There are further options that can be used to modify the default behaviour for printed outputs:

  • parameters_labels: options(parameters_labels = TRUE) will use variable and value labels for pretty names, if data is labelled. If no labels available, default pretty names are used.

  • parameters_interaction: options(parameters_interaction = <character>) will replace the interaction mark (by default, *) with the related character.

  • parameters_select: options(parameters_select = <value>) will set the default for the select argument. See argument's documentation for available options.

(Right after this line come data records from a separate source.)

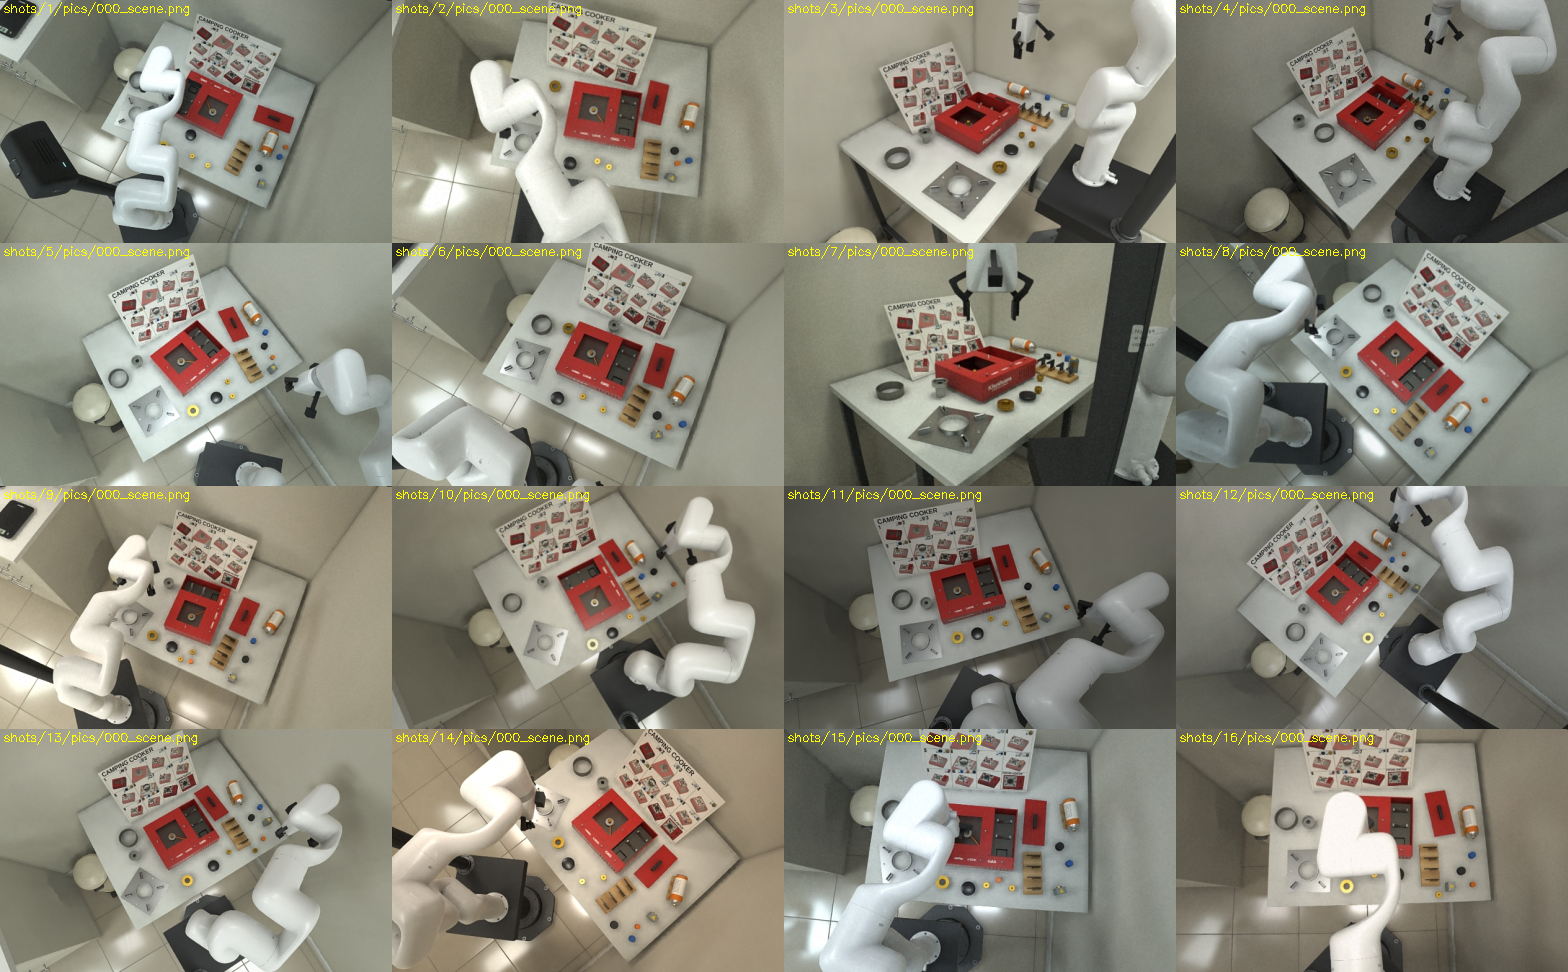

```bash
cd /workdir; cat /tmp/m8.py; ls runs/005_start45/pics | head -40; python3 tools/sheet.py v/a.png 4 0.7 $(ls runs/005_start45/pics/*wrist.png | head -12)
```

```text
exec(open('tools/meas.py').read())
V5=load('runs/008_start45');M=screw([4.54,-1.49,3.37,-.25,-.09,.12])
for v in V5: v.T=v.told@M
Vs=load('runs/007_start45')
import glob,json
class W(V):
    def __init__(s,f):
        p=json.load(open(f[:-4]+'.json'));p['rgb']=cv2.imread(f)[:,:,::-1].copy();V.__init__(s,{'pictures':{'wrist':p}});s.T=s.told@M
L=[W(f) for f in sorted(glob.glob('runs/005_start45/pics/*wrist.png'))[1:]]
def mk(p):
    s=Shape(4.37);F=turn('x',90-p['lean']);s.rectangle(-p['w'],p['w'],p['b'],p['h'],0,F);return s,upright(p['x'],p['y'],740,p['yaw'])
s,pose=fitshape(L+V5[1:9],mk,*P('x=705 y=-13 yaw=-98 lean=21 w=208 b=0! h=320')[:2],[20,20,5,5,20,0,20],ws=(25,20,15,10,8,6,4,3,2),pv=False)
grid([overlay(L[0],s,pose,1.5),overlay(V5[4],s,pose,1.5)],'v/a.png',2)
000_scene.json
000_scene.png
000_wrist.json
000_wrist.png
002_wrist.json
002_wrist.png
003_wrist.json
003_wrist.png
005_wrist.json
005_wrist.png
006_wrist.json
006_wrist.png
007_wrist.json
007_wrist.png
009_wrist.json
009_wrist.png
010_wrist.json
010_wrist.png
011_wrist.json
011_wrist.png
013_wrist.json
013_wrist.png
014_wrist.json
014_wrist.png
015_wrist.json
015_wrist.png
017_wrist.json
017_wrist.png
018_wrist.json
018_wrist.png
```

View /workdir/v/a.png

  • easystats_table_width: options(easystats_table_width = <value>) will set the default width for tables in text-format, i.e. for most of the outputs printed to console. If not specified, tables will be adjusted to the current available width, e.g. of the of the console (or any other source for textual output, like markdown files). The argument table_width can also be used in most print() methods to specify the table width as desired.

  • easystats_html_engine: options(easystats_html_engine = "gt") will set the default HTML engine for tables to gt, i.e. the gt package is used to create HTML tables. If set to tt, the tinytable package is used.

  • insight_use_symbols: options(insight_use_symbols = TRUE) will try to print unicode-chars for symbols as column names, wherever possible (e.g., ω instead of Omega).

References

  • Amrhein, V., Korner-Nievergelt, F., and Roth, T. (2017). The earth is flat (p > 0.05): Significance thresholds and the crisis of unreplicable research. PeerJ, 5, e3544. doi:10.7717/peerj.3544

  • Greenland S, Rafi Z, Matthews R, Higgs M. To Aid Scientific Inference, Emphasize Unconditional Compatibility Descriptions of Statistics. (2022) https://arxiv.org/abs/1909.08583v7 (Accessed November 10, 2022)

  • Hoffman, L. (2015). Longitudinal analysis: Modeling within-person fluctuation and change. Routledge.

  • Lakens, D. (2024). Improving Your Statistical Inferences (Version v1.5.1). Retrieved from https://lakens.github.io/statistical_inferences/. doi:10.5281/ZENODO.6409077

  • Lakens, D., Scheel, A. M., and Isager, P. M. (2018). Equivalence Testing for Psychological Research: A Tutorial. Advances in Methods and Practices in Psychological Science, 1(2), 259–269. doi:10.1177/2515245918770963

  • Makowski, D., Ben-Shachar, M. S., Chen, S. H. A., and Lüdecke, D. (2019). Indices of Effect Existence and Significance in the Bayesian Framework. Frontiers in Psychology, 10, 2767. doi:10.3389/fpsyg.2019.02767

  • Neter, J., Wasserman, W., and Kutner, M. H. (1989). Applied linear regression models.

  • Rafi Z, Greenland S. Semantic and cognitive tools to aid statistical science: replace confidence and significance by compatibility and surprise. BMC Medical Research Methodology (2020) 20:244.

  • Schweder T. Confidence is epistemic probability for empirical science. Journal of Statistical Planning and Inference (2018) 195:116–125. doi:10.1016/j.jspi.2017.09.016

  • Schweder T, Hjort NL. Frequentist analogues of priors and posteriors. In Stigum, B. (ed.), Econometrics and the Philosophy of Economics: Theory Data Confrontation in Economics, pp. 285-217. Princeton University Press, Princeton, NJ, 2003

  • Vos P, Holbert D. Frequentist statistical inference without repeated sampling. Synthese 200, 89 (2022). doi:10.1007/s11229-022-03560-x

See also

insight::standardize_names() to rename columns into a consistent, standardized naming scheme.